We bought a house while I was gone. Actually, we bought the house that we currently live in. The deal officially closed while I was away, so when I came home to my house, I came home to MY house. It feels great to be a homeowner (my first home, you guys!) and I can’t wait to start remodeling some of it. I plan on making time around training to enjoy building my home space with my own two hands (with the help of my superman husband).
My first house!! Look! It has a TREE in the front yard!
My dog was a little mad at me when I got home, but she got over it quick with the help of a few new toys and treats.
We just needed a little snuggle sesh
And, of course, my husband and I both breathed huge sighs of relief. Joe and I are as close as two people can get. It was really difficult for us to be away from each other with no contact for six weeks. The emotional roller coaster of The Ultimate Fighter was crazy- to do it alone was insane, for both of us.

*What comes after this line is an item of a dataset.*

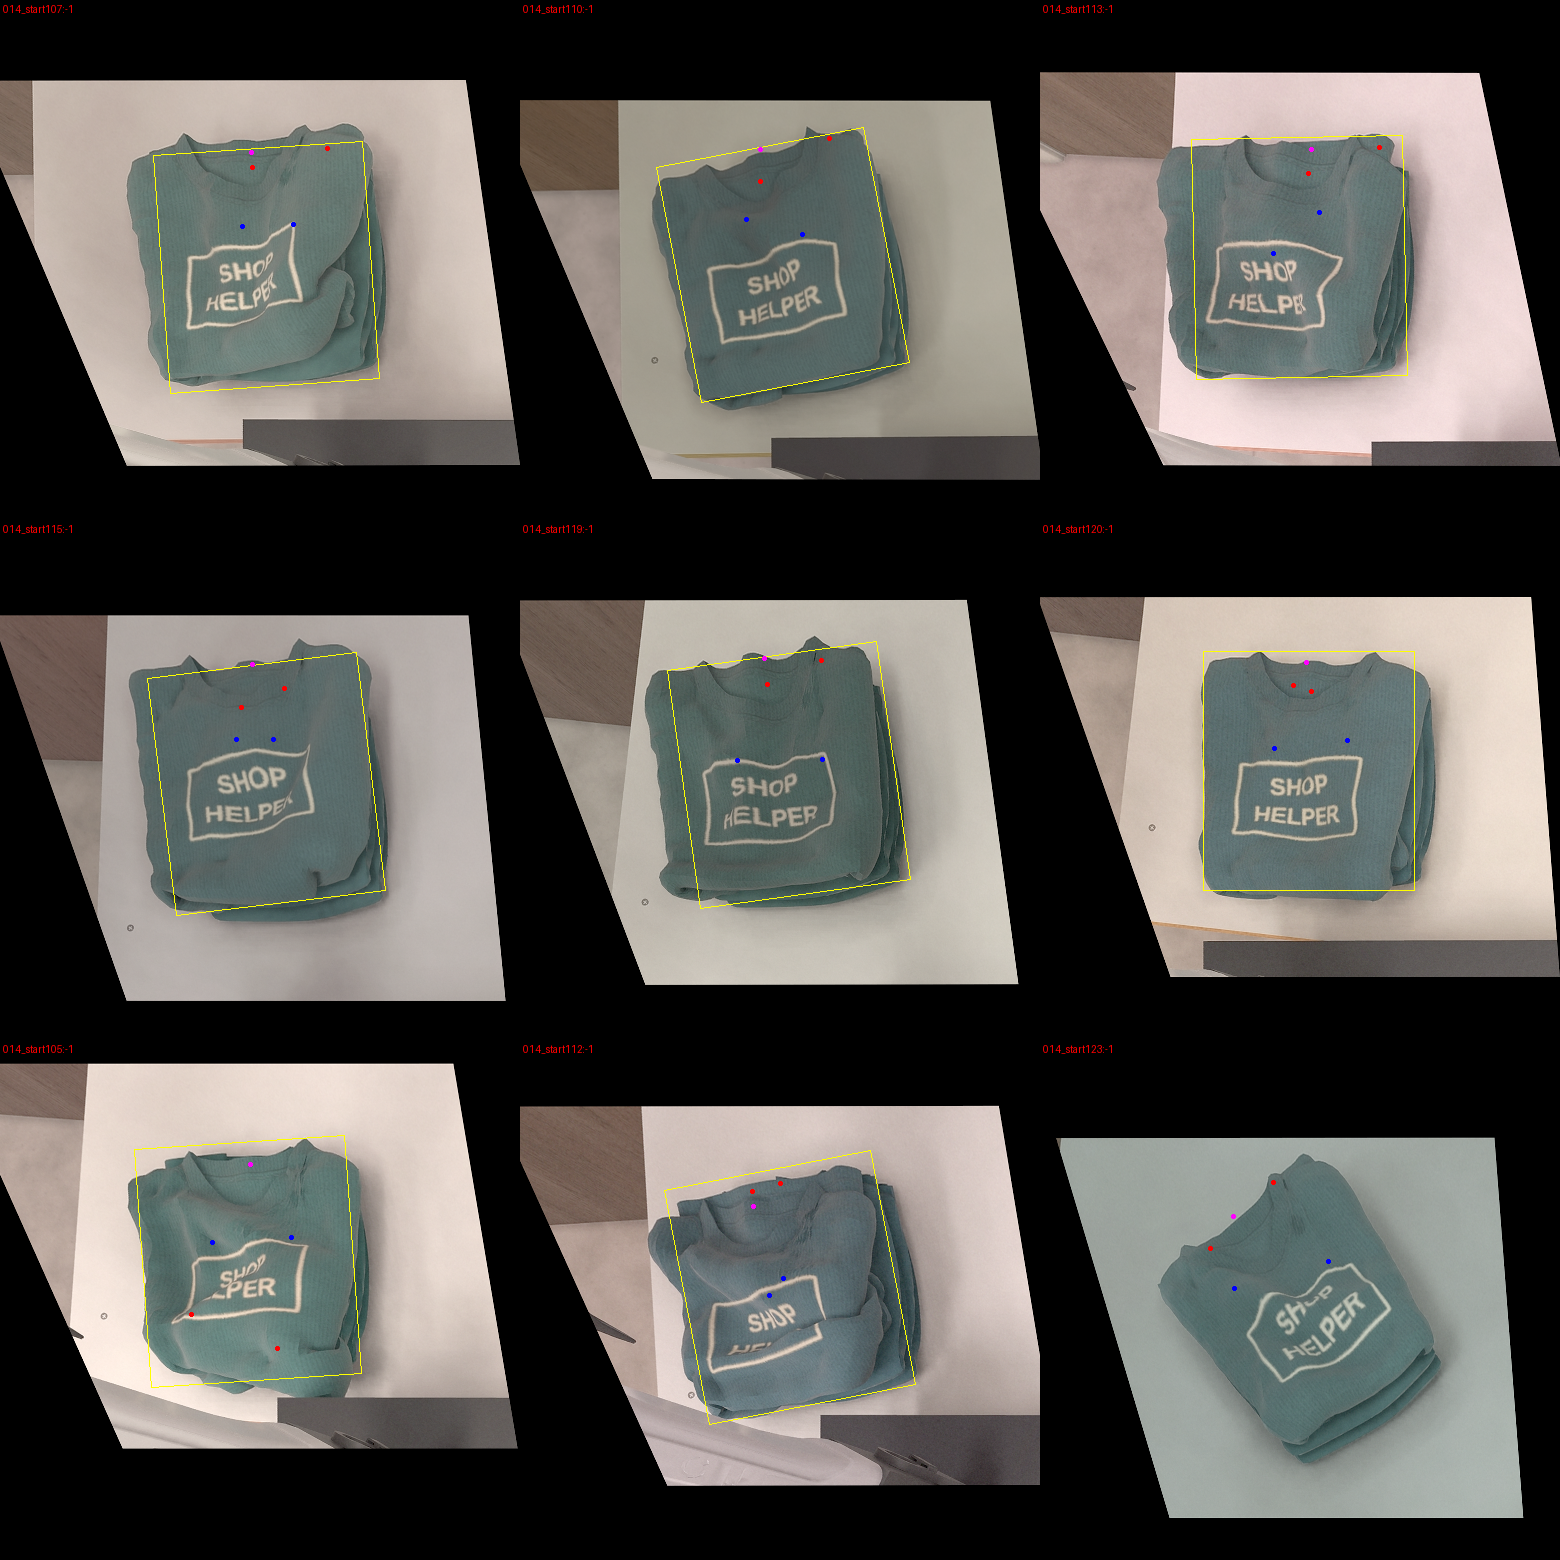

He worried basically the entire time I was gone, and I….well you guys, you’ll see when the show comes out. I think it was harder for us than either of us thought it would be, but thankfully it also really showed us how tight of a couple we really are.
I am excited for the show to get started. I am as curious as you guys are on what they will show and how they will show it, and I was there for the filming! But like I said, there is so much that happened, and they can only fit in a portion of those happenings into a 42 minute episode. So the purpose of this blog, for the next few weeks, is to fill you guys in on any backstory, as I know it.